Gomes: Não foi um fracasso a participação. Os resultados em Pequim são decorrentes da política desportiva inexistente no Brasil. Com raríssima exceção, os resultados são trabalhos isolados com apoio da sociedade, mas sem grande comprometimento dos órgãos oficiais desportivos, como o Ministério dos Esportes, Comitê Olímpico e outras instituições. No Brasil existe estrutura física, que com um pouco de melhora pode ser muito útil para se formar um campeão. O maior problema, na minha ótica, está na falta de um projeto olímpico. Precisamos melhorar os recursos humanos, maior integração de áreas científicas, ter centros desportivos específicos em diversas regiões do País e buscar os pesquisadores nas universidades para se integrarem às comissões técnicas.
FOLHA: Qual avaliação o sr. faz sobre o desempenho de alguns atletas que eram cotados a ganhar medalha como de Jadel Gregório, Diogo Hypólito, Daiane dos Santos, Jade Barbosa e Fabiana Murer?
Gomes: O esporte de alto nível sempre apresenta surpresas, exatamente por não ser uma ciência exata. Em alguns atletas brasileiros notamos uma preparação física e técnica de excelência, mas pecamos na preparação emocional, pois o fator psicológico é determinante no resultado desportivo. Ainda somos um país que envia nossos atletas ao Jogos e ficamos à espera de milagres. O talento desportivo de nossos atletas é evidenciado a todo tempo, mas só isso não garante medalhas de ouro. Precisamos melhorar o apoio para ter maior êxito.
FOLHA: Tendo em vista o investimento feito pelo governo federal nos últimos quatro anos, visando o Pan do Rio e a Olimpíada (R$ 1,2 milhão), o sr. acha que o retorno em Pequim foi satisfatório?
Gomes: Um país que pensa em participar efetivamente de Jogos Olímpicos, precisa se estruturar 8 a 10 anos antes. Ao se pensar nos Jogos de 2016 estamos falando de dois ciclos olímpicos. Temos oito anos para tornar os nossos jovens hoje com 14 a 16 anos em campeões olímpicos, mas já estamos atrasados para tomar as providências necessárias. Primeiramente, precisamos criar na nossa cultura o espírito olímpico, com divulgação de programas sérios de educação sobre o esporte de rendimento. Por outro lado, isso só é possível se o governo apresentar um plano olímpico bem estruturado e discutido com as universidades, imprensa, federações, confederações e ligas.
FOLHA: Falando de massificação dos esportes, o que o País deveria fazer para formar mais atletas?

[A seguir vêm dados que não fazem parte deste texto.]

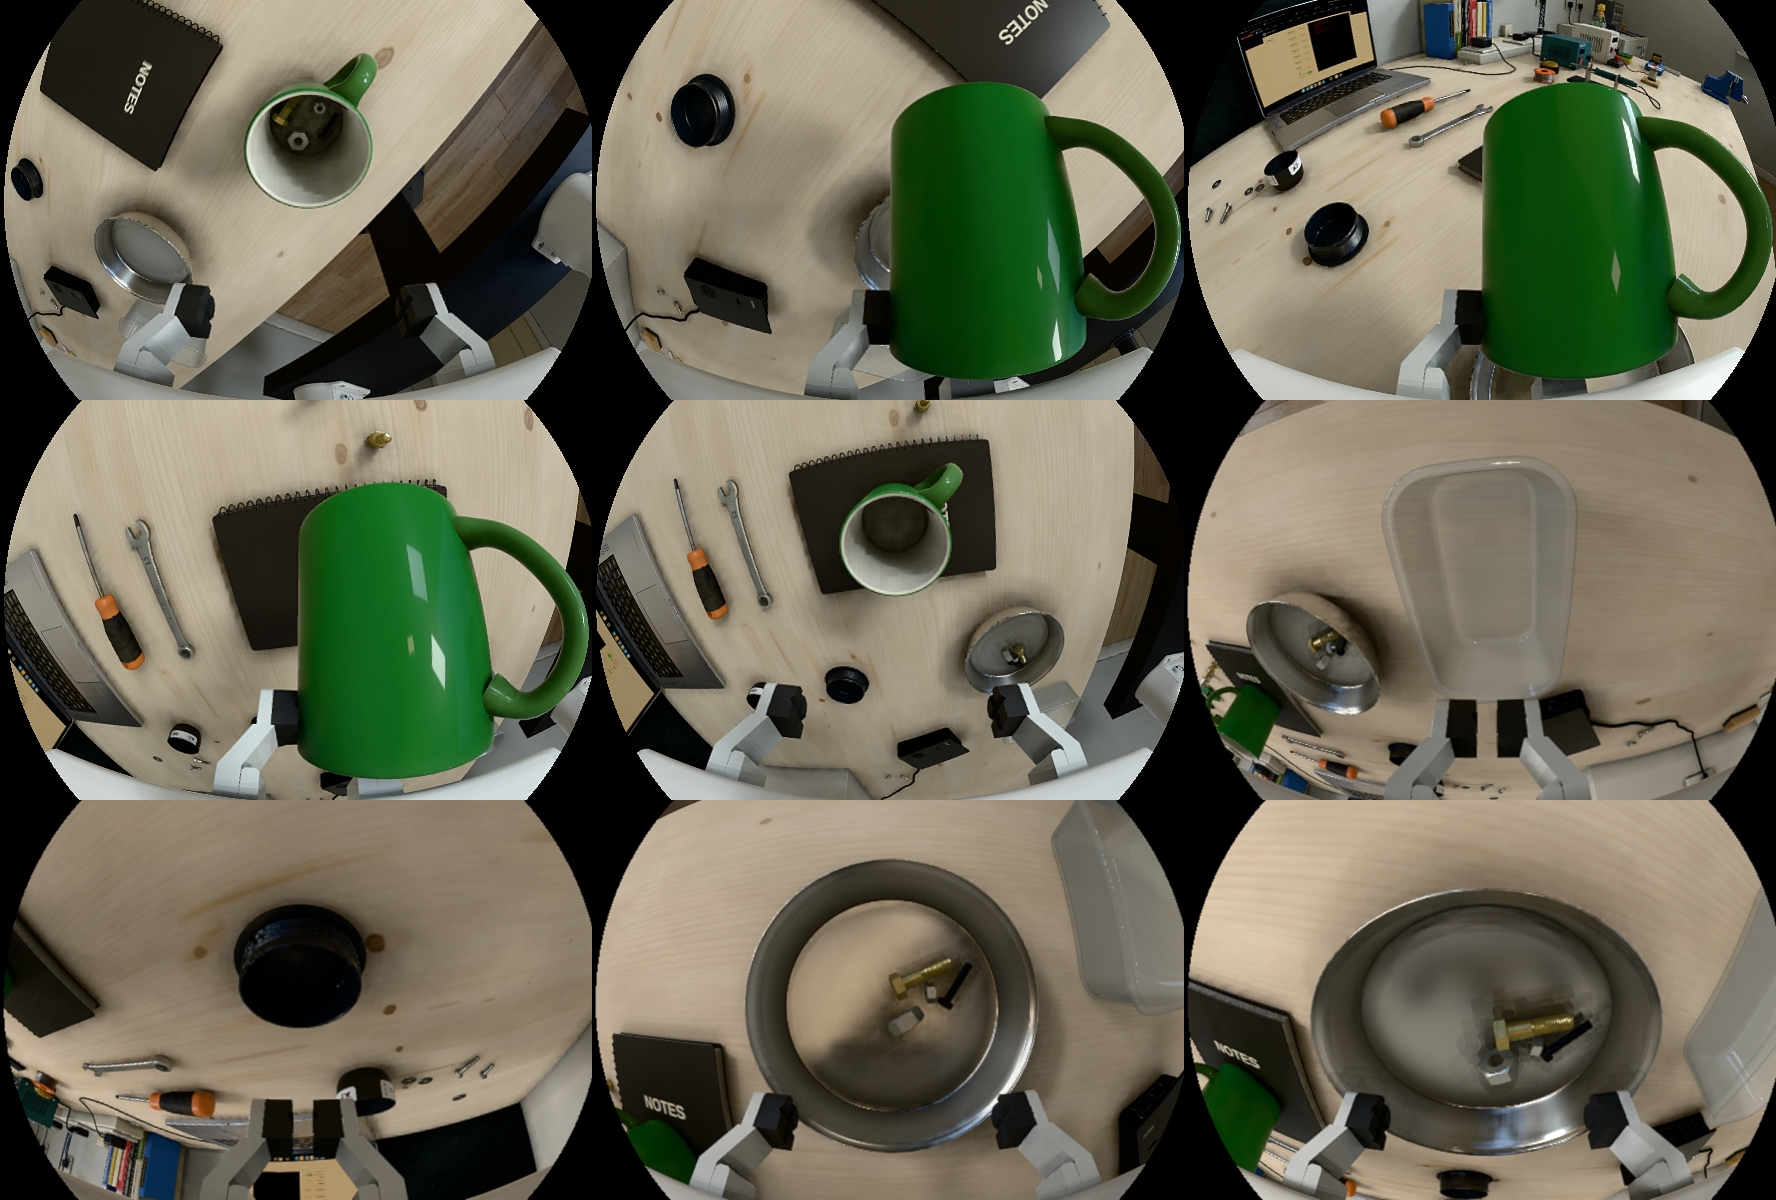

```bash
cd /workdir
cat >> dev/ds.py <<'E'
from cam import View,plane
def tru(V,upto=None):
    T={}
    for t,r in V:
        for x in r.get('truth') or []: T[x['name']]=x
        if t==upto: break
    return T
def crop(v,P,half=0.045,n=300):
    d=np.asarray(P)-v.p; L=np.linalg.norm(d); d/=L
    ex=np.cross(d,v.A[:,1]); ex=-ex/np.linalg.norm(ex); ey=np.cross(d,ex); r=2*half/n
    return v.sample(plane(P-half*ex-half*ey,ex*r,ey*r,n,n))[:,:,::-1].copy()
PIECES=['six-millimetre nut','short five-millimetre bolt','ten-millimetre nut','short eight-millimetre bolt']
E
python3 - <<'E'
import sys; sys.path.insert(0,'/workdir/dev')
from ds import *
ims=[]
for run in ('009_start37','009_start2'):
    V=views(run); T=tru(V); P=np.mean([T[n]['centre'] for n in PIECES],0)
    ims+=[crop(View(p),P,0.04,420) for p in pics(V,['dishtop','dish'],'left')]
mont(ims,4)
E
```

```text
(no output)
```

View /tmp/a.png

Stanganelli: Acredito que antes de formar atletas, devemos oportunizar a prática esportiva em todas as camadas sociais. Seria importante que todas as crianças e jovens do País tivessem a chance de praticar as diversas modalidades para aprender com esta prática, primeiramente os aspectos relacionados à sociabilização, saúde, respeito às regras, companheirismo, etc. Posteriormente, aqueles com mais aptidão devem ser encaminhados para uma prática sistemática voltada para o alto rendimento.
FOLHA: Quantos anos se leva em média para formar um medalhista olímpico?
Stanganelli: Isso depende da modalidade esportiva. Algumas meninas da ginástica artística ganharam medalhas em Pequim com 16 anos. Uma nadadora americana com 41 anos ganhou três medalhas. A maratonista que foi campeã em Pequim tem 38 anos. No geral, a literatura revela que a maturação do atleta de alto rendimento ocorre entre 24 e 26 anos, o que envolve os aspectos emocionais, técnicos, táticos e físicos. Isso significa que nesta idade estes atletas estão melhor preparados para enfrentar os desafios de uma competição como essa. Só para relembrar, o levantador da seleção masculina de vôlei dos Estados Unidos (Ball) tem 36 anos e jogou muito. Hoje em dia, a qualidade dos treinamentos e os processos de recuperação utilizados nos atletas de alto rendimento parecem prolongar o período competitivo destes atletas.